When viewed from an appropriately long distance, full-matrix CMSs are capable of emulating FHWA typefaces that include lowercase text. In search tasks, such as looking for a street name on navigation signs, uppercase/lowercase text can result in longer recognition distances, presumably because the shape of words with ascending and descending characters can be recognized before the individual letters become identifiable. Unfortunately, the number of fonts with true ascenders and descenders was limited with the equipment provided for this test. The messages used in the font comparison trials are listed in table 14. Only the uppercase/lowercase “left lane block” and “normal traffic” messages contained true ascenders. None of the messages contained descenders (e.g., the letter “p” in open did not descend below the line of the other characters). Thus, the current test examined the effects of uppercase versus pseudo mixed-case messages.

Table 14. Messages used for comparison of recognition performance between all uppercase messages and messages in pseudo uppercase/lowercase.

Uppercase
Lowercase
HOT LANE OPEN
HOT Lane Open
LEFT LANE BLOCK
Left Lane Block
ROAD WORK NEXT
Road Work Next
SLOW SPEED 1 MI
Slow Speed 1 Mi
NO EXIT NEXT 60 MILES
No Exit Next 60 Miles
NORMAL TRAFFIC
Normal Traffic

Participants were exposed to both uppercase and mixed case versions of each message. The order of mixed case and all uppercase versions was varied across participants, and the different versions of the same message were separated by at least five trials with unrelated messages, which included messages related to other issues (e.g., phasing or message length).

Test Procedures

A total of 146 messages were prepared. Individual participants were each shown about 60 of the messages (range 55 to 70) such that each sign was shown approximately the same number of times across all participants. The order in which signs were shown was randomized for each participant, subject to the constraint that the same message in a different format (e.g., font, case, and abbreviation) did not occur more than once in any series of five messages.

Participants were instructed to begin each trial at the approach to the left start line. There they waited for an experimenter in the backseat to signal that the data recording equipment was ready. At that point, participants were to briskly accelerate to 25 mi/h (40 km/h) and to maintain that speed while they attempted to read the CMS message. Participants were instructed to read the message aloud as soon as practicable while still maintaining 25 mi/h (40 km/h) and staying within the marked lane.

Results

The data recorded by the eye-tracking system were analyzed using software that related regions of interest (ROIs) marked by an analyst on video records of the forward view to gaze vectors determined by the eye-tracking software. For this study, one ROI was marked for each trial. This ROI covered a rectangular area about the sign that subtended approximately 2 degrees of visual angle regardless of the distance from the sign. A representative ROI captured at three locations within a trial is shown in figure 24 through figure 26. Figure 24 is at the beginning of the trial, approximately 1,250 ft (381 m) from the sign. Figure 26 shows the same ROI just before the sign is passed. The 2-degree size of the ROIs was chosen for two reasons: (1) it represents what is generally considered the area subtended by the fovea, the region of the retina used to capture scene details; and (2) it represents the approximate radial accuracy of the dashboard-mounted eye-tracking system.

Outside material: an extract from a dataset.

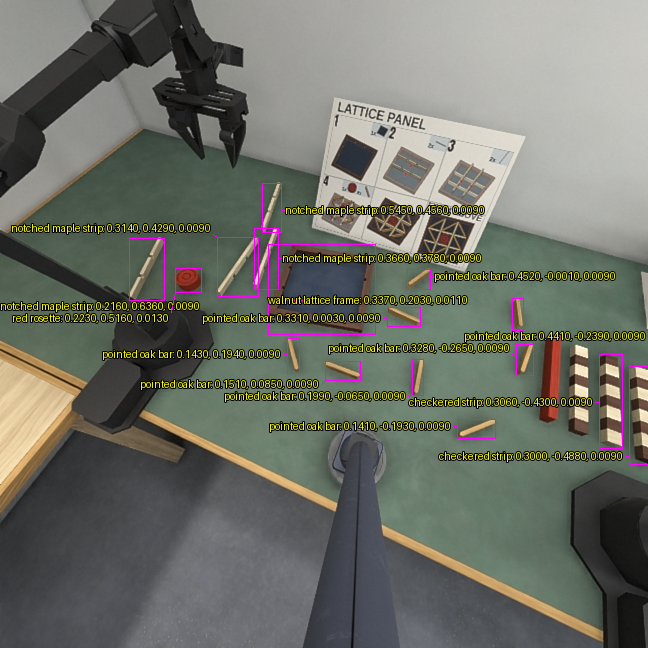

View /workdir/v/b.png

Figure 24. Screen capture. Two-degree ROI for the CMS at a distance of approximately 1,250 ft (381 m).

Figure 24. Screen capture. Two-degree ROI for the CMS at a distance of approximately 1,250 ft (381 m).

 

Figure 25. Screen capture. Two-degree ROI for the CMS approximately halfway down the slalom course.

Figure 25. Screen capture. Two-degree ROI for the CMS approximately halfway down the slalom course.

 

Figure 26. Screen capture. Two-degree ROI for the CMS toward the end of a run.

Figure 26. Screen capture. Two-degree ROI for the CMS toward the end of a run.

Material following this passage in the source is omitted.